I am studying Schubert Sonata in a-minor D784. I have a problem with the tempo in the 2nd movement.

In my scores (Wiener Urtext, thus, I suppose this is not a typo) the 2nd movement is written in Alla Breve with tempo marking Andante. To my feeling the Andante is only possible with respect to the quarter note and not with respect to the half note -- which it should be since the piece is in Alla Breve.

Since Schubert is quite "exact" with his tempo markings (e.g. first movement of the sonata is clearly in 4/4, although one could easily think it should be in 2/2, or Schubert Op. 90, D. 899, Gb major with the double-alla-breve tempo), I am not fully convinced that the Andante feeling is with respect to the quarter note in this movement.

Does anybody have any ideas about this?

  • I understand and share the sense of dilemma. All of the recordings I consulted played it as a quarter-note andante -- at the fastest. Some were even slower. But thus far I haven't found any specific justification.
    – Aaron
    Commented Nov 20, 2020 at 4:18
  • I guess the problem derives from identifying Andante with some 90 beats per (whichever) note instead of a target character for the movement with considerable leeway in every direction. Considering tempo specifications as left hand side of a conversion table for BPM will simply not work for all cases.
    – guidot
    Commented Nov 20, 2020 at 15:28
  • @guidot Andante means "walking". I nowhere identified it with 90bpm.
    – tommsch
    Commented Nov 20, 2020 at 18:44
  • Can you produce a convincing interpretation at (for example) half note =90? If not, you've answered your own question.
    – PiedPiper
    Commented Nov 20, 2020 at 20:53
  • @PiedPiper That's exactly the question: OP can't produce a convincing andante interpretation at that speed and is wondering about the seeming contradiction between Schubert's markings, which are otherwise very specific, and the actual effective musical interpretation.
    – Aaron
    Commented Nov 20, 2020 at 23:56

2 Answers 2


Schubert has a number of other very slow Andantes. The first piano trio has an Andante un poco mosso in 6/8 which is usually played around 44 dotted quarters per minute or slower. The second trio has an Andante con moto in 2/4 which is usually played around 50 quarter notes per minute at the fastest.

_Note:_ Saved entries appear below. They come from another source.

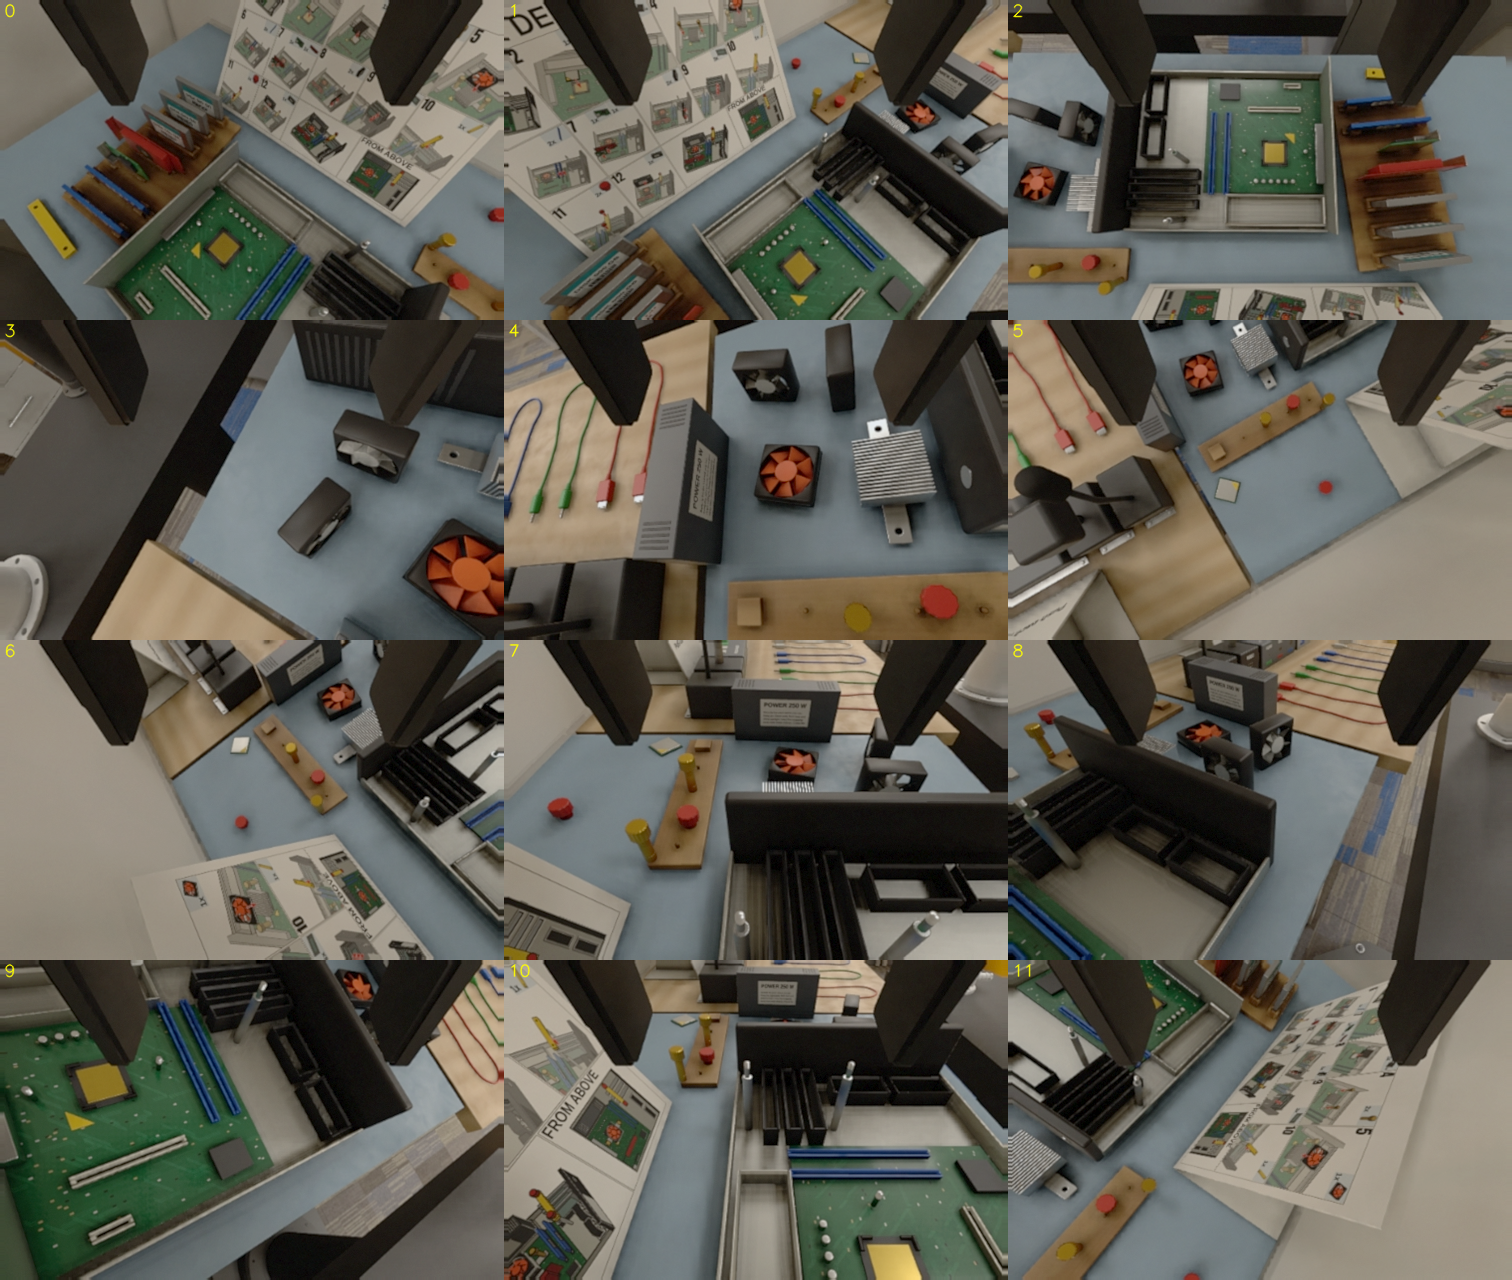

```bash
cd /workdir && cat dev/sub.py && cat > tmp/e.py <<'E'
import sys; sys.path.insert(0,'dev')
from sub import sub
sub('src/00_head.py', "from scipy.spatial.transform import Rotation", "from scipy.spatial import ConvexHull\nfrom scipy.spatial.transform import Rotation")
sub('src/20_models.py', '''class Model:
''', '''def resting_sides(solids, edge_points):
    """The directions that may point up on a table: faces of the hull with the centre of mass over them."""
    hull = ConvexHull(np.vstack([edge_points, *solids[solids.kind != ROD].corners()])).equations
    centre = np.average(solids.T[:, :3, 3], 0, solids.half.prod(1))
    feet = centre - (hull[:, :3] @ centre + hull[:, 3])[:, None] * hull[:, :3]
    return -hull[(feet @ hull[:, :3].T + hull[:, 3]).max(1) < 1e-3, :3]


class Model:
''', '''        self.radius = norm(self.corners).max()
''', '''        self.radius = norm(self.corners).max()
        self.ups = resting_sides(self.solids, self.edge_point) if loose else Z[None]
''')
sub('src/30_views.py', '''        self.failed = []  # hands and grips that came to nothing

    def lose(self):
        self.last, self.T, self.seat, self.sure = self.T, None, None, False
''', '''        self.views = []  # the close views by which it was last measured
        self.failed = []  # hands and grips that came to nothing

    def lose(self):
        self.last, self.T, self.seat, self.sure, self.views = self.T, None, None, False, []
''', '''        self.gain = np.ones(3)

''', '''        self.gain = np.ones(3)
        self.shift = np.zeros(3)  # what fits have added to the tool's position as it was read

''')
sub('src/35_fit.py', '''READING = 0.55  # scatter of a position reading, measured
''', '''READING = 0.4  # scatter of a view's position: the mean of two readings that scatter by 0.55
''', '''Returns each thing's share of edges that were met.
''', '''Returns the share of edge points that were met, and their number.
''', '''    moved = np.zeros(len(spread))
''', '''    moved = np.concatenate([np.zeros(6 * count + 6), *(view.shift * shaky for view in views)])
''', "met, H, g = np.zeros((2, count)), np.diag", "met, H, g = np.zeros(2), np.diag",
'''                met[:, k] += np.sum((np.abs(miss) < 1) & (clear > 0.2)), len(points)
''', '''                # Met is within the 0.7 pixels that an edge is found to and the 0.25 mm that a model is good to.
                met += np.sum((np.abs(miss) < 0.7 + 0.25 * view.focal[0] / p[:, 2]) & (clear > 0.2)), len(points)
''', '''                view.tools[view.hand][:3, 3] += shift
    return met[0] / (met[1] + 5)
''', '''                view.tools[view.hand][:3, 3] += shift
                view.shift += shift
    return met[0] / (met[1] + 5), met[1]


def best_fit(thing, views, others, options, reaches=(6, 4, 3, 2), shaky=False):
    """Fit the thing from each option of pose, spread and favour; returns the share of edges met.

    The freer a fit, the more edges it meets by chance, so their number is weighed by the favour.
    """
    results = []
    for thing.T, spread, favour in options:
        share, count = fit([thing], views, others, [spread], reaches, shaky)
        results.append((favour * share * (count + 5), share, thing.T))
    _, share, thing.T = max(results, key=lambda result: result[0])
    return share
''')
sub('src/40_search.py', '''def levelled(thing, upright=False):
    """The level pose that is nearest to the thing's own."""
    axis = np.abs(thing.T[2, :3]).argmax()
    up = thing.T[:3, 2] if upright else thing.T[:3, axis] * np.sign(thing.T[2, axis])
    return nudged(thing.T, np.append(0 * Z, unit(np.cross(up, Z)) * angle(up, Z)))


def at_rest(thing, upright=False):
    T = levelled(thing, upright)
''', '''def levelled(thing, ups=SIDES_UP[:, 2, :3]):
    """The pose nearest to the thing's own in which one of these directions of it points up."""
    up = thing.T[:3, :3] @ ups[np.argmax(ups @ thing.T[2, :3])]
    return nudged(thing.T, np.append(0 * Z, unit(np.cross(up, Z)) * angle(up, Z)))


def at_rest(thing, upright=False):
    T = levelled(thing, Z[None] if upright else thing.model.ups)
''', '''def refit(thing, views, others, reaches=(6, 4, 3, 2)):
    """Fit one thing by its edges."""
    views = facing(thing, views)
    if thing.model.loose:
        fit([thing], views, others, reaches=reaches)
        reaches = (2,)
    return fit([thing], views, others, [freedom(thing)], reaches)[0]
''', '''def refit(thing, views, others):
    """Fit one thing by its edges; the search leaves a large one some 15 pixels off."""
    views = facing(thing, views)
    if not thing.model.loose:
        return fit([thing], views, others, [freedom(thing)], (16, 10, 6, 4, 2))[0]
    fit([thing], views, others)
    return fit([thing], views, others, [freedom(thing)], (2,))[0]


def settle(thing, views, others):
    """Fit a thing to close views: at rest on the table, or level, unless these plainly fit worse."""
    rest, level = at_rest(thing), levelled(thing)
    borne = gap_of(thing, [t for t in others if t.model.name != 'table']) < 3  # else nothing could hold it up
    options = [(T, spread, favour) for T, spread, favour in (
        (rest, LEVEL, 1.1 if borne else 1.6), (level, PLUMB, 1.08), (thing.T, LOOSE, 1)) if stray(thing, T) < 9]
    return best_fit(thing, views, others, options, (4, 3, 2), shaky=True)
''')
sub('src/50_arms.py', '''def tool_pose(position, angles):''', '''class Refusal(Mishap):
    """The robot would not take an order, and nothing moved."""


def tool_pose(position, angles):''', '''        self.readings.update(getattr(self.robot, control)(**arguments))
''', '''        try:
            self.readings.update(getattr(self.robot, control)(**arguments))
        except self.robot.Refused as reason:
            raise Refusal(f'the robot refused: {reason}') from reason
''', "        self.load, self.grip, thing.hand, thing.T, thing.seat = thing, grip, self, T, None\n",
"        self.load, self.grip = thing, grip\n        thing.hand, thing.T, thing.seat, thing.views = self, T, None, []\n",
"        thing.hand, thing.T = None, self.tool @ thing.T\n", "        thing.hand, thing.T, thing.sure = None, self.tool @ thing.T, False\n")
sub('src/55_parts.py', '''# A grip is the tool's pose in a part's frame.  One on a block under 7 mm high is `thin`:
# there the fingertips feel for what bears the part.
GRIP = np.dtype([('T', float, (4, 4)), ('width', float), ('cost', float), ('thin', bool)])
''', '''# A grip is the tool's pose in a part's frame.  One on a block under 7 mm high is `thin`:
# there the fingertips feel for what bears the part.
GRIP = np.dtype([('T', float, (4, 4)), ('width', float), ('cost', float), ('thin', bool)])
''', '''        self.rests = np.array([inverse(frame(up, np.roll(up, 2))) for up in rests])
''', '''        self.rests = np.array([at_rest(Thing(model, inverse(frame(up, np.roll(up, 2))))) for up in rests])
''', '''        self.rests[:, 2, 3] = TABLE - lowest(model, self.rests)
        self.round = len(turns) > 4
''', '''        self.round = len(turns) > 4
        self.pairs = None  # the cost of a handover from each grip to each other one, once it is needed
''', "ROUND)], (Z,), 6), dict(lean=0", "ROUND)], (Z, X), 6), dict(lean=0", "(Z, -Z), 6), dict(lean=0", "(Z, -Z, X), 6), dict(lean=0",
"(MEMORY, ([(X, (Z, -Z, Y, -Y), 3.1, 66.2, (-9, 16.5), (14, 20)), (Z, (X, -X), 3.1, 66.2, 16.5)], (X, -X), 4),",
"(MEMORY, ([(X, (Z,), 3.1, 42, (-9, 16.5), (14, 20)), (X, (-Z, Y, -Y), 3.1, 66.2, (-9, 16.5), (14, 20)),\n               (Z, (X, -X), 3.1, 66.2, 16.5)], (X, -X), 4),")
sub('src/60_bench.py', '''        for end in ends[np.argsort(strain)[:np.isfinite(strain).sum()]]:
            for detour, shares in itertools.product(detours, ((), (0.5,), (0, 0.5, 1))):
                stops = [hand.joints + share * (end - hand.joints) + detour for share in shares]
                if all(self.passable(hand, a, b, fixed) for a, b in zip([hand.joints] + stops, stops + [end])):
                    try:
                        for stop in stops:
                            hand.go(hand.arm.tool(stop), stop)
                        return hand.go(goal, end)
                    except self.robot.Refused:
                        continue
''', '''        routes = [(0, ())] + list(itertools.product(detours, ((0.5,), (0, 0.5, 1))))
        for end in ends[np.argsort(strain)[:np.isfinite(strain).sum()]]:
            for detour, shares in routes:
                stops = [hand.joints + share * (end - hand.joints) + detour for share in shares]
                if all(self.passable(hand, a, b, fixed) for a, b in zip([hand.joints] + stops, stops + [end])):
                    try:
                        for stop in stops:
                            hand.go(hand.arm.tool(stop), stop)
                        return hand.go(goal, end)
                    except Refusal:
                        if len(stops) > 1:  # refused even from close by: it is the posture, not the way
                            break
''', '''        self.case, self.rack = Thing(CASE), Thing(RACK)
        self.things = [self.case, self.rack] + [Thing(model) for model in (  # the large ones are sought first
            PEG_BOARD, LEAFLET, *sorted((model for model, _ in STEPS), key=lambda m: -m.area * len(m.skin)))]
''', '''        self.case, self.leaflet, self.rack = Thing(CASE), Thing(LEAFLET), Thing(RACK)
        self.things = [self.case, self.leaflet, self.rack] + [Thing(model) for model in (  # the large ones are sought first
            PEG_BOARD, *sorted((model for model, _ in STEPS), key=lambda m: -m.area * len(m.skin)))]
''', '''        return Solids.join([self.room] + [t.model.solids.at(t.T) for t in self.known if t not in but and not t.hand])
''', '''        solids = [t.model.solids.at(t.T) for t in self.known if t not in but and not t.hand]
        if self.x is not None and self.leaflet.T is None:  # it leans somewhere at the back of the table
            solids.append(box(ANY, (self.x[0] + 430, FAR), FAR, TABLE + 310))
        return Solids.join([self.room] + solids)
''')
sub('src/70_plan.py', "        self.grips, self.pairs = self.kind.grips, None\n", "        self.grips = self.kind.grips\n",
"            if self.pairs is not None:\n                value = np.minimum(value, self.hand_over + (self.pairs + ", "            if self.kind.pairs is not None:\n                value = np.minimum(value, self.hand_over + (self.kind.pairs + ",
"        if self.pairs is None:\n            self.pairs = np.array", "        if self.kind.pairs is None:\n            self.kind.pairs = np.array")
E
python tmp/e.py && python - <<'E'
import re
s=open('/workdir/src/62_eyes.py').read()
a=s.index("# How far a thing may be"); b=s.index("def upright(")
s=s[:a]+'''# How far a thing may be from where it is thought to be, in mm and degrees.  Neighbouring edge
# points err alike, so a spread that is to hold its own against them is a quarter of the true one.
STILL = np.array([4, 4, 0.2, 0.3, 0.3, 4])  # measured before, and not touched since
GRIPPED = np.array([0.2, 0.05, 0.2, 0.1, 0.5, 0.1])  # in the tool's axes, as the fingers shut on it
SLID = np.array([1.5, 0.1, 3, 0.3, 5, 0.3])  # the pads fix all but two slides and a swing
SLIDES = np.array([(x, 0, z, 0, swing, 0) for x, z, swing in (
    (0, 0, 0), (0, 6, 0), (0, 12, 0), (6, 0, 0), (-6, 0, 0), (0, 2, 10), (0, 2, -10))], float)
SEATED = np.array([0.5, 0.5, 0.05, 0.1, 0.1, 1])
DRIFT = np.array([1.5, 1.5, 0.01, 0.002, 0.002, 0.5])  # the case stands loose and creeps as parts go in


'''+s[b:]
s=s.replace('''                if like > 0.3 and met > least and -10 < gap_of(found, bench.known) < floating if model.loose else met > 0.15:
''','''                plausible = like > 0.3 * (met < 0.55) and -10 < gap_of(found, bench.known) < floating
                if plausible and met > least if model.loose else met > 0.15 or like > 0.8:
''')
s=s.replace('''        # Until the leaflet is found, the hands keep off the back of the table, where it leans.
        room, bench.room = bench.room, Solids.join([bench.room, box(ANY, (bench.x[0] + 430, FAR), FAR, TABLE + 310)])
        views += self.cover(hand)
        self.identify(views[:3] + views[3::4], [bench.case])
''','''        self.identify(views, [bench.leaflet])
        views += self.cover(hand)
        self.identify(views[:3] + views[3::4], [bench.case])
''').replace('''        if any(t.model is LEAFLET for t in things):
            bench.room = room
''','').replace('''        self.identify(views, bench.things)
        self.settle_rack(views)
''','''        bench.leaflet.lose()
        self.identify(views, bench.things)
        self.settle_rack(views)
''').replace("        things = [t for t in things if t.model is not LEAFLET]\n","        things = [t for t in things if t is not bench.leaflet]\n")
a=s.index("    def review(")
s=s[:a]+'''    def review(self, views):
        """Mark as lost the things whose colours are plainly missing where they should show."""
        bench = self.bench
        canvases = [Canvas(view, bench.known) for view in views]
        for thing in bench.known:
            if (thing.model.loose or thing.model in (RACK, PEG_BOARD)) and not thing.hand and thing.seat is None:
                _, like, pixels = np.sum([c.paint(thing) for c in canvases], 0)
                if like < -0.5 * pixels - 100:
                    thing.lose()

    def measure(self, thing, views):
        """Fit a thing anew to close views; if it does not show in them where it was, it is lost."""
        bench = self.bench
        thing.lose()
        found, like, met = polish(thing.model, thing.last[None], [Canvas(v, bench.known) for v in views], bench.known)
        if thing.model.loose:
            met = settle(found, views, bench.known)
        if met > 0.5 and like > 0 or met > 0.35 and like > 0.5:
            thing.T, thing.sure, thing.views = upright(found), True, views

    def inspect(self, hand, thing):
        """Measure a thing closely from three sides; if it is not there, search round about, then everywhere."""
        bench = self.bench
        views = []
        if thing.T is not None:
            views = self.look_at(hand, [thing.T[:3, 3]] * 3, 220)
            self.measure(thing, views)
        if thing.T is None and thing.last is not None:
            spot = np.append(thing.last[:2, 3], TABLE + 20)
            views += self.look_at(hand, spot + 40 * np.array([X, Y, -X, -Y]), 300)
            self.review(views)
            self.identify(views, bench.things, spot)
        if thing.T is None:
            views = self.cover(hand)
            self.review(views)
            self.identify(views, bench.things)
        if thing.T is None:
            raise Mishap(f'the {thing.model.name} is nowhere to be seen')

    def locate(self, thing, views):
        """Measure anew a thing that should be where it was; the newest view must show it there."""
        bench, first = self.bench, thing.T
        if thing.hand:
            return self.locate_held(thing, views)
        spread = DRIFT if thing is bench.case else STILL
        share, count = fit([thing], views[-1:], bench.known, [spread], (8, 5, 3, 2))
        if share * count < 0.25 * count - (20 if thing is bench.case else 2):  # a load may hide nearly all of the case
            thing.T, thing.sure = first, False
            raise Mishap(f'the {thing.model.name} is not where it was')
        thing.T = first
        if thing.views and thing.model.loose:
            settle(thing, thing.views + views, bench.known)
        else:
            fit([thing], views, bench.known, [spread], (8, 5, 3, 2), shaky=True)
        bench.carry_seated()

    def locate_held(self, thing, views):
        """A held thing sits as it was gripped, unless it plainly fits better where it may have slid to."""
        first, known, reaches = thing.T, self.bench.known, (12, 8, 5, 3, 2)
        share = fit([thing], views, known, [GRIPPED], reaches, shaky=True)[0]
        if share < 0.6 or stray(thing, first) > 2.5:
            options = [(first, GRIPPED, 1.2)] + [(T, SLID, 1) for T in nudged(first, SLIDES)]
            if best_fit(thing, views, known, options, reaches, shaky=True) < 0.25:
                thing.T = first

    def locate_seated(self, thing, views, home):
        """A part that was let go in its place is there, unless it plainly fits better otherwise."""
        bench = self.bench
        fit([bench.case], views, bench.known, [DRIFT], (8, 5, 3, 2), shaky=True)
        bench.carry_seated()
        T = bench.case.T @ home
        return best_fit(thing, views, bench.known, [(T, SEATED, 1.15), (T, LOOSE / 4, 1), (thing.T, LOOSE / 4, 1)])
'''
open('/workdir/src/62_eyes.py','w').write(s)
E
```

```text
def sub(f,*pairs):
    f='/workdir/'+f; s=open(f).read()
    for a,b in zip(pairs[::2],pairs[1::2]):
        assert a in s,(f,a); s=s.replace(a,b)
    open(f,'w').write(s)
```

Andante as "walking" (which is spurious anyway) refers to a step every half-beat, or a left foot every beat.

I would play D784 at around 56 half notes per minute, thinking of the half note as the pulse. This is faster than usual, but I think Schubert slow movements are generally played too slow. (There is an early music movement influence here; one argument for a faster tempo is that the fortepianos of Schubert's day (even the London action rather than Vienna action ones) articulate faster and sustain notes for less time than a modern piano.)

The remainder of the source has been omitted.